The name Chagatai used for the population of the Chagatai Khanate derives from the name of Chagatai Khan.[1]

Origins

The Turkic peoples known in the post-Mongol period as Chagatais originated from the Chagatai ulus—the population of the Mongol Empire formed from the military units assigned to Chagatai Khan (r. 1227–1241) by his father Genghis Khan.[2]

By the time of the rise of Timur in the mid-14th century, the Chagatai ulus included tribes of Mongol and Mongolic origin such as the Barlas, Arlat, Suldus, Jalair and Dughlat, as well as new tribal groupings formed within the Mongol Empire, such as the Qara'unas.[3]

Division into Chagatais (Timurids) and Moghuls

The Chagatai Khanate later divided into eastern and western parts. In the western part, the ethnonym Chagatai was used, whereas in the eastern part the ethnonym Moghul (the Persian form of the word “Mongol”) was used.[4]
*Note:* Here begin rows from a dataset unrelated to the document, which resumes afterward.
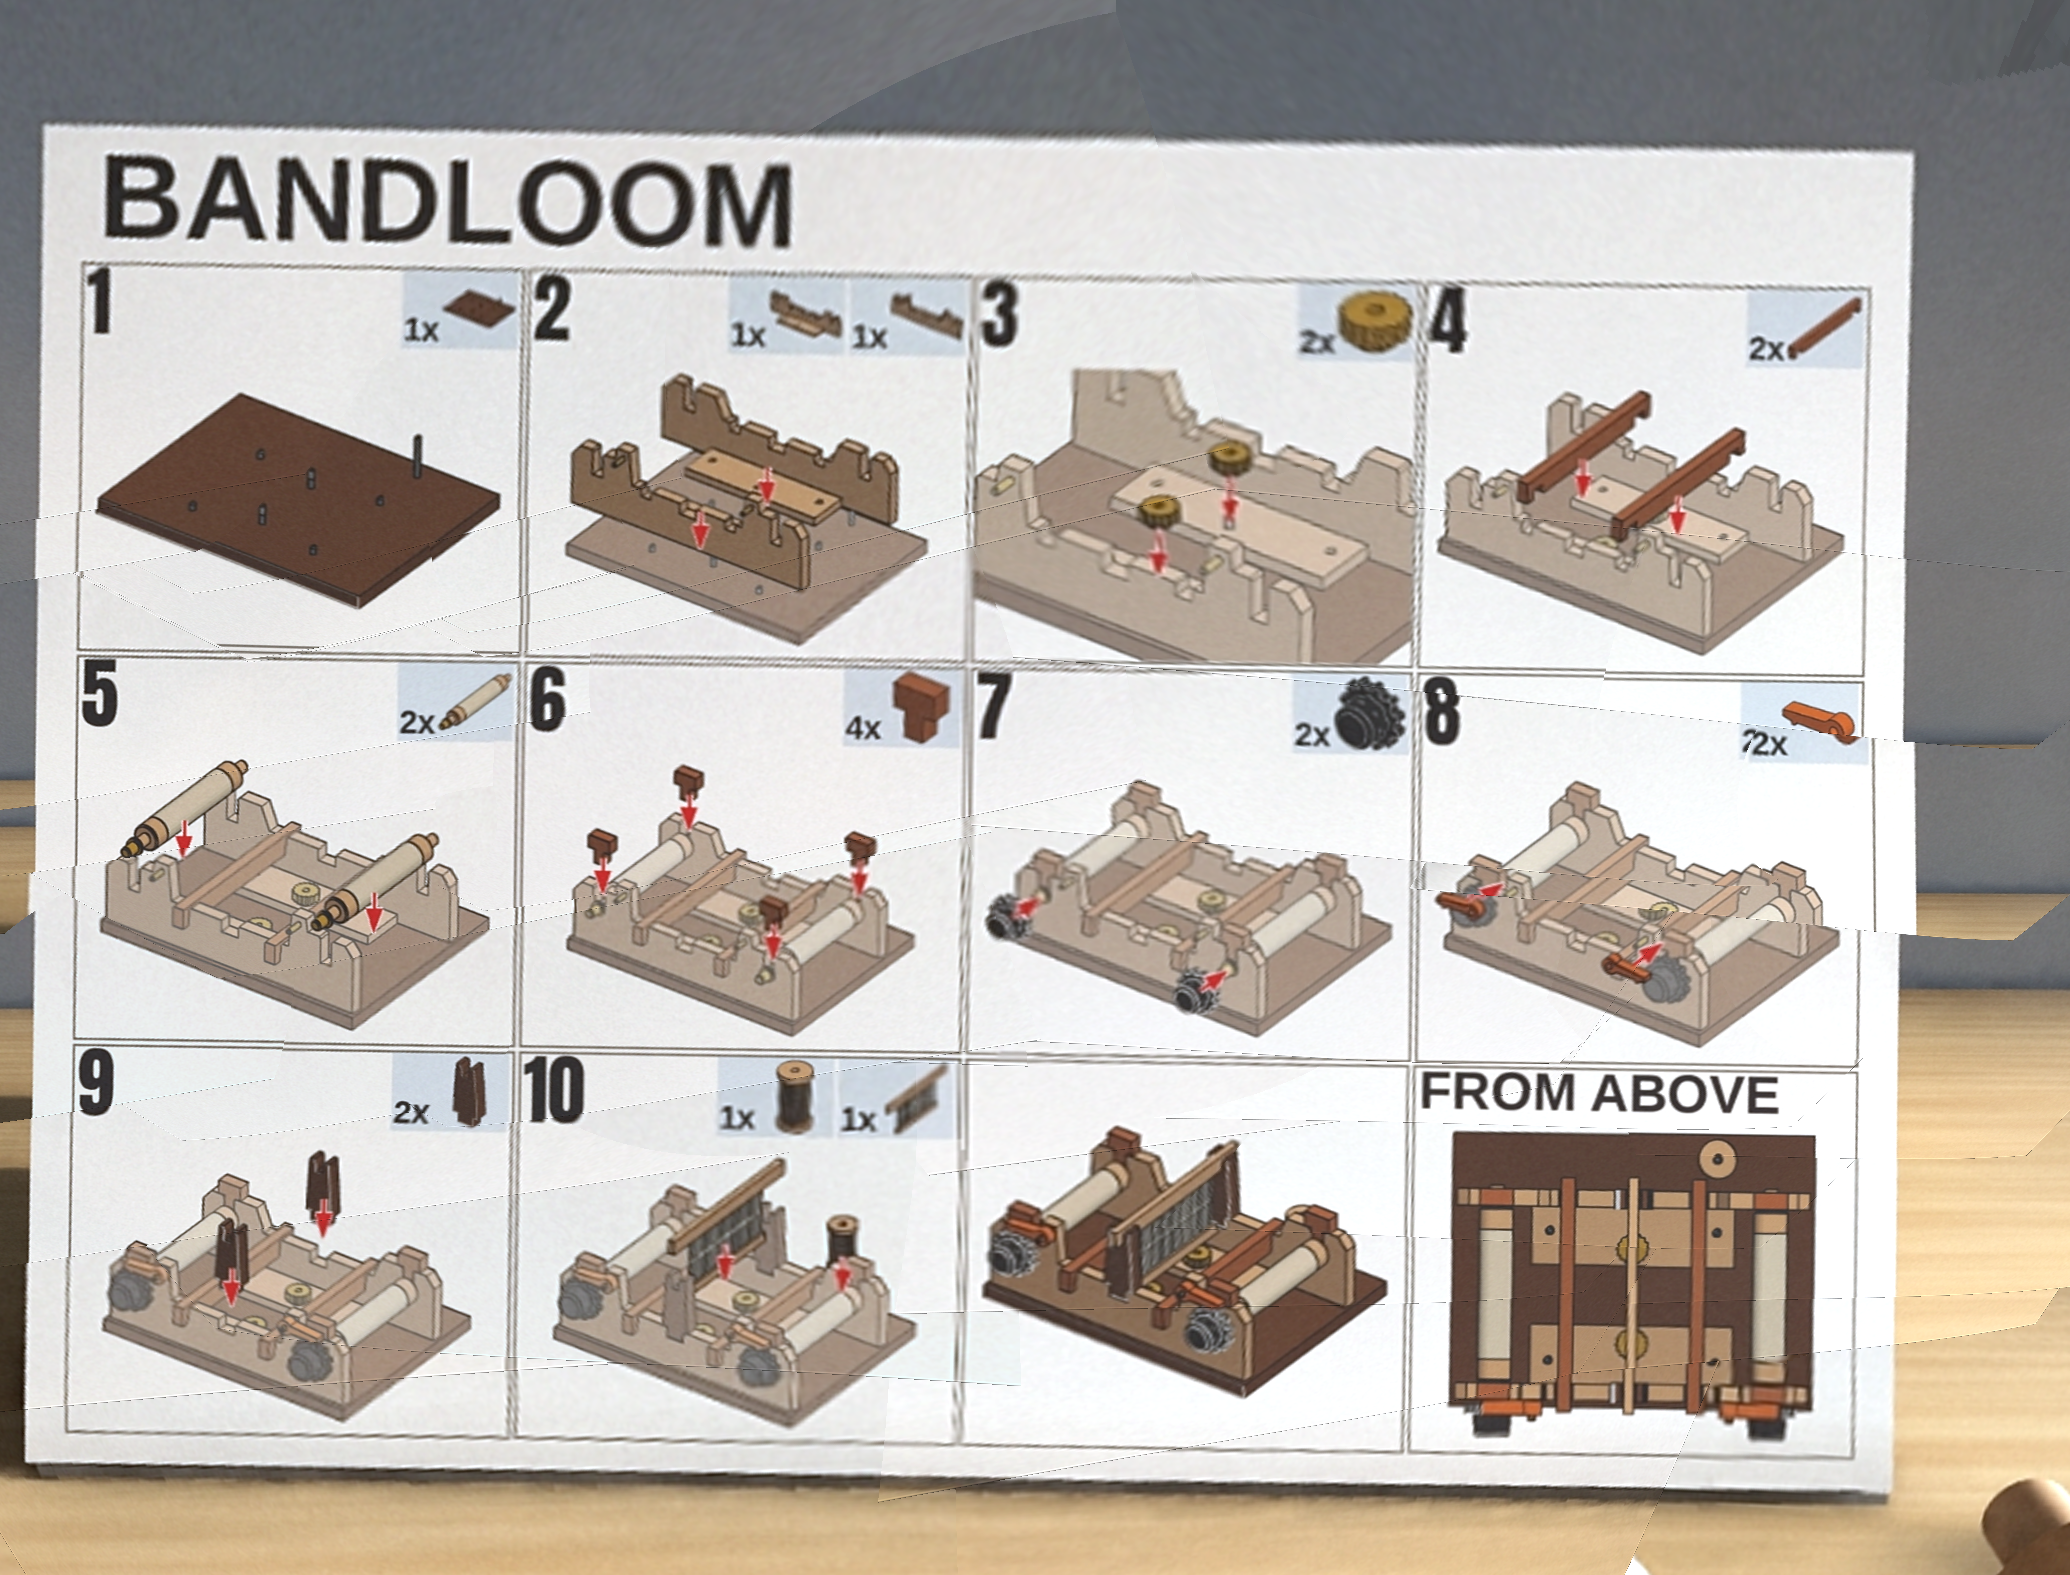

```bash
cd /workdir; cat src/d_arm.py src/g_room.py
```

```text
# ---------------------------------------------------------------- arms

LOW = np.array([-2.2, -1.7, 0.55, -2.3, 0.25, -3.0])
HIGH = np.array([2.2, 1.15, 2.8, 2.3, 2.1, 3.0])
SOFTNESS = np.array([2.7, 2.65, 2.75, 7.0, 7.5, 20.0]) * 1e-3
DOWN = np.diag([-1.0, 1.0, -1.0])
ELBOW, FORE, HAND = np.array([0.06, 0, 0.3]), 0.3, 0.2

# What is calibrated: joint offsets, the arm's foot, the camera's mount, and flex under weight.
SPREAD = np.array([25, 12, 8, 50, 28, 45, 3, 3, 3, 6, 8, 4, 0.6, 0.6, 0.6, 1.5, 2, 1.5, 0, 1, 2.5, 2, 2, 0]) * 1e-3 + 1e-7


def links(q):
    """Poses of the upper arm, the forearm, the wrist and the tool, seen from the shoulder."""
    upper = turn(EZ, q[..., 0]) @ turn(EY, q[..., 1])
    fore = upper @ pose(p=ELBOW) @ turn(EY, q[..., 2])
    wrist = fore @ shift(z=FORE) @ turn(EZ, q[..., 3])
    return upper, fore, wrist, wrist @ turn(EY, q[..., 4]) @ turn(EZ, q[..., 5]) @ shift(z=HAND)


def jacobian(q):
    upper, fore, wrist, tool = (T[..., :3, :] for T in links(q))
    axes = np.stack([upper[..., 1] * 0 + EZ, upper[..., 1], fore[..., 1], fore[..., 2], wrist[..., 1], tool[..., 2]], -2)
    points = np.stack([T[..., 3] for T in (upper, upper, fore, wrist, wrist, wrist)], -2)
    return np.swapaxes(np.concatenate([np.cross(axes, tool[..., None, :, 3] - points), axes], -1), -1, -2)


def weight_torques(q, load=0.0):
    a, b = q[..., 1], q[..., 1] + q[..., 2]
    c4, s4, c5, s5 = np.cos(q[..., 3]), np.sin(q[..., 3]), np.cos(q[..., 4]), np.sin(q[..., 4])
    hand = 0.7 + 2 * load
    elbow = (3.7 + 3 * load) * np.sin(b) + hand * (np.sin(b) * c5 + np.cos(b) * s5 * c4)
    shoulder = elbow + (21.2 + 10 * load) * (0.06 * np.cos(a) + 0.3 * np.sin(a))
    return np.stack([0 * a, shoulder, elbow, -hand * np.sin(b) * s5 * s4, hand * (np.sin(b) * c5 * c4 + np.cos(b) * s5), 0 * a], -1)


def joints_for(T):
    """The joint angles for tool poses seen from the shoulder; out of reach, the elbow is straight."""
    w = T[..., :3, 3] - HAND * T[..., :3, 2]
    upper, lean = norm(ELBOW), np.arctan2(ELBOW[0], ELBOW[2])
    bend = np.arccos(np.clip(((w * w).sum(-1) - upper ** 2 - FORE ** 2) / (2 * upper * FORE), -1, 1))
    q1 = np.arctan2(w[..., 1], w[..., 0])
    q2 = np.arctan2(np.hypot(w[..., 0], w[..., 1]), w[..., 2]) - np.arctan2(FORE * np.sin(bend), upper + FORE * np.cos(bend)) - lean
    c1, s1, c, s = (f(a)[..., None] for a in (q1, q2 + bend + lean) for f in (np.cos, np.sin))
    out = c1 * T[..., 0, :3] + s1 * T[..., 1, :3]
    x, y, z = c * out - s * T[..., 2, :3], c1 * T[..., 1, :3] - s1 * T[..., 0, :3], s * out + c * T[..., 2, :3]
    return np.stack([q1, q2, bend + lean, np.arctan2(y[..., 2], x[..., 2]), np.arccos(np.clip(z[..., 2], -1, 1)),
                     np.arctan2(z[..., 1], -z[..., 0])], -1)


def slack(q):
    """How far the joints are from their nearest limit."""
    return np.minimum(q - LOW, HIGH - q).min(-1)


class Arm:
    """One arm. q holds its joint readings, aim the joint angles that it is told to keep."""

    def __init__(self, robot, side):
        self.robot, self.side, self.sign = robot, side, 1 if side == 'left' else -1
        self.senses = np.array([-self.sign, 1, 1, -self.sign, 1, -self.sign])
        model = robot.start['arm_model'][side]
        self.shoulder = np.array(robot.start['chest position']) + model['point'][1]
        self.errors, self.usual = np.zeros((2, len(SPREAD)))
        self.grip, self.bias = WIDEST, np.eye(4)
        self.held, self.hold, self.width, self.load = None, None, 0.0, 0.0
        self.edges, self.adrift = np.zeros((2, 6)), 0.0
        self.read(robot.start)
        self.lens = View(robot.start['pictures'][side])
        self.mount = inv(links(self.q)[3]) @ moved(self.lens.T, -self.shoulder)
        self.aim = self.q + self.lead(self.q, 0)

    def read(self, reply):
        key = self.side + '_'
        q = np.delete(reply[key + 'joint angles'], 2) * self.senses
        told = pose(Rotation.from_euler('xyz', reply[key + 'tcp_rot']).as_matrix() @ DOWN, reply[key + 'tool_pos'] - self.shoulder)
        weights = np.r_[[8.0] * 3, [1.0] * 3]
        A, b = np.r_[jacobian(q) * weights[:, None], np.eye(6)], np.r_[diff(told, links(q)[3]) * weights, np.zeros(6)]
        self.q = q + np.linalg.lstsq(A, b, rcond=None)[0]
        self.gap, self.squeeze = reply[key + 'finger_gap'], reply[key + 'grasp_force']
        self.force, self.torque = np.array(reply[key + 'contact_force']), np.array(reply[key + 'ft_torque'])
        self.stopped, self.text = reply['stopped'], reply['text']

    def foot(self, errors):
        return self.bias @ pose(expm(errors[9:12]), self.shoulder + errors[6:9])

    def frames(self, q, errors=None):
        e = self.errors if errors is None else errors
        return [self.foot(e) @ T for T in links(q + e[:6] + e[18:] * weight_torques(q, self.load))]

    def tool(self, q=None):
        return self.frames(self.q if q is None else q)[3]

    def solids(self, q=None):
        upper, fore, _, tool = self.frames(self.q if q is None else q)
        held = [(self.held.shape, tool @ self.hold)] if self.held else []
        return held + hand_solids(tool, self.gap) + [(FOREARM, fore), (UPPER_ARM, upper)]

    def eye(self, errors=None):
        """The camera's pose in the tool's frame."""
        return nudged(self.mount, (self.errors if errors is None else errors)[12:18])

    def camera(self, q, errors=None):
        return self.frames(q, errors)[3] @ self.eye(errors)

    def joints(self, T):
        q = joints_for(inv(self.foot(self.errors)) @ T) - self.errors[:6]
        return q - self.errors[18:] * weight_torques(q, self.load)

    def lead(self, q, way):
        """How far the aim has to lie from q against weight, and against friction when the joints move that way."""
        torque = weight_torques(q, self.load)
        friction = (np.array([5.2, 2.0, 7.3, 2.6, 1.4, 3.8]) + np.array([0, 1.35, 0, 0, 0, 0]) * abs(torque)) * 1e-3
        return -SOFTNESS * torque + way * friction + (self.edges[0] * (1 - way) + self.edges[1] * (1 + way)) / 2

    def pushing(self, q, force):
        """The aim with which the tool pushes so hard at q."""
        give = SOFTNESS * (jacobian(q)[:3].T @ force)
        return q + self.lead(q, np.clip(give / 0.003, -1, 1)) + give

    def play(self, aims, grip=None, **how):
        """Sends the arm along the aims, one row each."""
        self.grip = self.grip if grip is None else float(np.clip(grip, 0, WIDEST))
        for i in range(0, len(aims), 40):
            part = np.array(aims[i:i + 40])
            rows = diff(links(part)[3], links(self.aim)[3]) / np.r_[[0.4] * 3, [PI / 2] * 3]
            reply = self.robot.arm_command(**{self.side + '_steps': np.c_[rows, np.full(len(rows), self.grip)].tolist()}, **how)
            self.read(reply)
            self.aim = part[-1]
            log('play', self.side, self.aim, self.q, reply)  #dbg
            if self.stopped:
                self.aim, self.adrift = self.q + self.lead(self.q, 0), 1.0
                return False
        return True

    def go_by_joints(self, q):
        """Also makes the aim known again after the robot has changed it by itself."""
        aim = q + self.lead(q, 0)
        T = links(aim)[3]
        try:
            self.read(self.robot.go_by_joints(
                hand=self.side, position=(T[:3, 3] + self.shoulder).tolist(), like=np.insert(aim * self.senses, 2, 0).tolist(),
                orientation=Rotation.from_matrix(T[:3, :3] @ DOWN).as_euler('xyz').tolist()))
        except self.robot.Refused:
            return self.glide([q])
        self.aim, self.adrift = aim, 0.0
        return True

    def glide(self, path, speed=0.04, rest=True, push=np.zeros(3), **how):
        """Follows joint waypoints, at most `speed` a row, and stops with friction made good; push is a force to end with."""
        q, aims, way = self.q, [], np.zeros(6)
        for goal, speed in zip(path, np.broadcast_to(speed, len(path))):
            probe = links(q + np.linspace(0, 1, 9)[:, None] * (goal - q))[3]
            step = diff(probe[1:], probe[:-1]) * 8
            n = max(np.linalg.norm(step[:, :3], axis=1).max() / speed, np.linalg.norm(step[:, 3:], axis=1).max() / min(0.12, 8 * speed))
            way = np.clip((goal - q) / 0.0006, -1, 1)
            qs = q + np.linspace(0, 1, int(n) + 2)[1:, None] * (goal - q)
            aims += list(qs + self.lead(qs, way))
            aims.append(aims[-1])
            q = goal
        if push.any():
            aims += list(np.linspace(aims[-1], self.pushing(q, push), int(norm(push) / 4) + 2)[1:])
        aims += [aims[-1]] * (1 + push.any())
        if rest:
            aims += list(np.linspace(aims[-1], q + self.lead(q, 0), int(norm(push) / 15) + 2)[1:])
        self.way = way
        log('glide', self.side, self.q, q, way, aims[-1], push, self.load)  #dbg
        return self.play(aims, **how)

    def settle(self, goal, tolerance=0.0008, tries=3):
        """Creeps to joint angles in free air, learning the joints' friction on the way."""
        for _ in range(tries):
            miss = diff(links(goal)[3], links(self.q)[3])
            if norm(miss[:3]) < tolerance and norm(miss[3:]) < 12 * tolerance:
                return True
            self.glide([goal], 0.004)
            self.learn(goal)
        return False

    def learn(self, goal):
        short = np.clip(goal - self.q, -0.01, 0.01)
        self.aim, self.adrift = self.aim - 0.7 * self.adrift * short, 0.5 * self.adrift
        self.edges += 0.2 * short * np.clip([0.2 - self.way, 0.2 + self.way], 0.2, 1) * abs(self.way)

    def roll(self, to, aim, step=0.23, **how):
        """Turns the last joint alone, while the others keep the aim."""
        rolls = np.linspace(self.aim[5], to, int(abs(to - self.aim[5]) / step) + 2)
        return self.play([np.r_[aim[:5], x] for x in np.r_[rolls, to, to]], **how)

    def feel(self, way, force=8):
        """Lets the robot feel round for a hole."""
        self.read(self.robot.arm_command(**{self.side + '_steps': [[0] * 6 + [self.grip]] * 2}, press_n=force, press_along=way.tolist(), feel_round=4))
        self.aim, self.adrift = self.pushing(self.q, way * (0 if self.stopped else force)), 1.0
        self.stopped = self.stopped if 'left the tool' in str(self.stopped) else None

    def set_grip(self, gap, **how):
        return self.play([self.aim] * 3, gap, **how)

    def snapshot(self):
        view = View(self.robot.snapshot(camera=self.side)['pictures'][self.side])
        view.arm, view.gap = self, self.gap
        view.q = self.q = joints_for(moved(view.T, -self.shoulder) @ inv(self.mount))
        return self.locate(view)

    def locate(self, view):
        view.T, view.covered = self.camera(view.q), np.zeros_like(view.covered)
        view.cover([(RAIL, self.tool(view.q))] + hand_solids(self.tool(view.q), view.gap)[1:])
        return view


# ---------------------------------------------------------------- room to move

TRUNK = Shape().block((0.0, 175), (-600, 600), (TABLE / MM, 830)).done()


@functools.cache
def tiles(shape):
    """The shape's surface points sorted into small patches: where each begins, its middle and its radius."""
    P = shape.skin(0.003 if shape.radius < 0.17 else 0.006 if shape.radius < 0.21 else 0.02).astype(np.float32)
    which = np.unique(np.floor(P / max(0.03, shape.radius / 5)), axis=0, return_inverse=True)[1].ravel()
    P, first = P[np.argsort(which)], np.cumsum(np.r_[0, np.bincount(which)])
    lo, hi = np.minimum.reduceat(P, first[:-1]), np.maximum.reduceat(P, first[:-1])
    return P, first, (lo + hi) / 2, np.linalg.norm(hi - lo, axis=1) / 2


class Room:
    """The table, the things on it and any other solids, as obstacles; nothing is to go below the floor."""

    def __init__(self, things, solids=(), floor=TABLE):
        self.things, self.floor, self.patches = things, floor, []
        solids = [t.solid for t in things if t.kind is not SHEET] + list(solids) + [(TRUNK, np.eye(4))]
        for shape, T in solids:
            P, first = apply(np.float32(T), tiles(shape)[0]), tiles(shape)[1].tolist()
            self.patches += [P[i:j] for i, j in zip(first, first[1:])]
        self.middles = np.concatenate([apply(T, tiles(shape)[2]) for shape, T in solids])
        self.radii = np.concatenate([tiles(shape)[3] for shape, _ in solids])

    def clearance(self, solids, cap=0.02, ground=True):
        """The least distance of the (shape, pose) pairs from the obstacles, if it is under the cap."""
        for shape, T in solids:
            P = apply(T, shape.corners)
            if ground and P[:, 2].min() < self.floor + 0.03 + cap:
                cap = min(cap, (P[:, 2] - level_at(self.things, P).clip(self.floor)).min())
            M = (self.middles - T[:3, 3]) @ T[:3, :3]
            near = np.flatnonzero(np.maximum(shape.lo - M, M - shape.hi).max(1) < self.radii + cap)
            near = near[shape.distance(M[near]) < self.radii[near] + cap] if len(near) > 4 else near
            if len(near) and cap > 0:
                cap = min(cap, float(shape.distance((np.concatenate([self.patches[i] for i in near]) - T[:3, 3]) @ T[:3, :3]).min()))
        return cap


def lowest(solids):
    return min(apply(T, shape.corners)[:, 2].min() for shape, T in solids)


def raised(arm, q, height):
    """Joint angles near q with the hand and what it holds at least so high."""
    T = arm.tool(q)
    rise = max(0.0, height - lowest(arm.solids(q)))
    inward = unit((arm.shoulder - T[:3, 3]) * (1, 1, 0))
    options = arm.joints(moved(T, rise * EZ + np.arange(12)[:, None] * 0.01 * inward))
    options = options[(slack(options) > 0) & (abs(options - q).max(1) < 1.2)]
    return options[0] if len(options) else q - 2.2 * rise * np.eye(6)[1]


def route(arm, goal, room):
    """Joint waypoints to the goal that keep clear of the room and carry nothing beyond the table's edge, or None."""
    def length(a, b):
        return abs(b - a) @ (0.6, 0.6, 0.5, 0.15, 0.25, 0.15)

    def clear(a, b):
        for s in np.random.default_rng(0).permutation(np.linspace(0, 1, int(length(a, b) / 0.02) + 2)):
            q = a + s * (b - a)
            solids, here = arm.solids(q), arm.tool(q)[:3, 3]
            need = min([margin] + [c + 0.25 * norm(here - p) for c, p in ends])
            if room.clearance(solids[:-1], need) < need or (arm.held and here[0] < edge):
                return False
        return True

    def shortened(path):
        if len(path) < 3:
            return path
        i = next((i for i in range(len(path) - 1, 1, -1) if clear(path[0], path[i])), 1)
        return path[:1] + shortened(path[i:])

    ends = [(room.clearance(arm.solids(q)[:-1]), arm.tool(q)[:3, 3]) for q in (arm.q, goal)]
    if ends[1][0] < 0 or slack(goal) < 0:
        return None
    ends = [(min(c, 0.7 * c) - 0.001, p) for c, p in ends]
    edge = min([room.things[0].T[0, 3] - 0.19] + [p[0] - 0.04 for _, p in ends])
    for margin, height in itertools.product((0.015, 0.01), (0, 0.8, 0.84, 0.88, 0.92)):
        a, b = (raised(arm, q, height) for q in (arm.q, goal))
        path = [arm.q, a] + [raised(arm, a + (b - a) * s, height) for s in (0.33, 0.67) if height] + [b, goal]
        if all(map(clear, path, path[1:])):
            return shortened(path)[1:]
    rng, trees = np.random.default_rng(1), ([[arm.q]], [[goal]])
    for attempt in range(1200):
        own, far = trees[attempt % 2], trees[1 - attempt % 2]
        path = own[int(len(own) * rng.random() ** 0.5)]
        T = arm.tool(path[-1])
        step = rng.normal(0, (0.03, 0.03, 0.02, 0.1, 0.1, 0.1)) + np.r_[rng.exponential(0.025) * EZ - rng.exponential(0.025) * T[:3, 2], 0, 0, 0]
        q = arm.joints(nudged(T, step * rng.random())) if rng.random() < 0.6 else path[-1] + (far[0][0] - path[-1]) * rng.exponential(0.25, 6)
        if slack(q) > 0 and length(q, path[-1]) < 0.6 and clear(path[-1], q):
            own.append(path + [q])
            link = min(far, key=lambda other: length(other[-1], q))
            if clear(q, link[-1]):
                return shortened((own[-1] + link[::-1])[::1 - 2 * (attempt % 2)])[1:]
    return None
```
Despite this division, the Chagatais and the Moghuls shared a common Chagatai-Mongol identity. The Moghul historian Muhammad Haidar Dughlat identified the Chagatais (Timurids) as Moghuls (Mongols). In his work Tarikh-i Rashidi, when discussing the four Chinggisid uluses (Northern Yuan, the Golden Horde, the Ilkhanate and the Chagatai ulus), he wrote:[4]

One of the four was the Moghul. The Moghul then became divided into two sections, the Moghuls and the Chaghatay.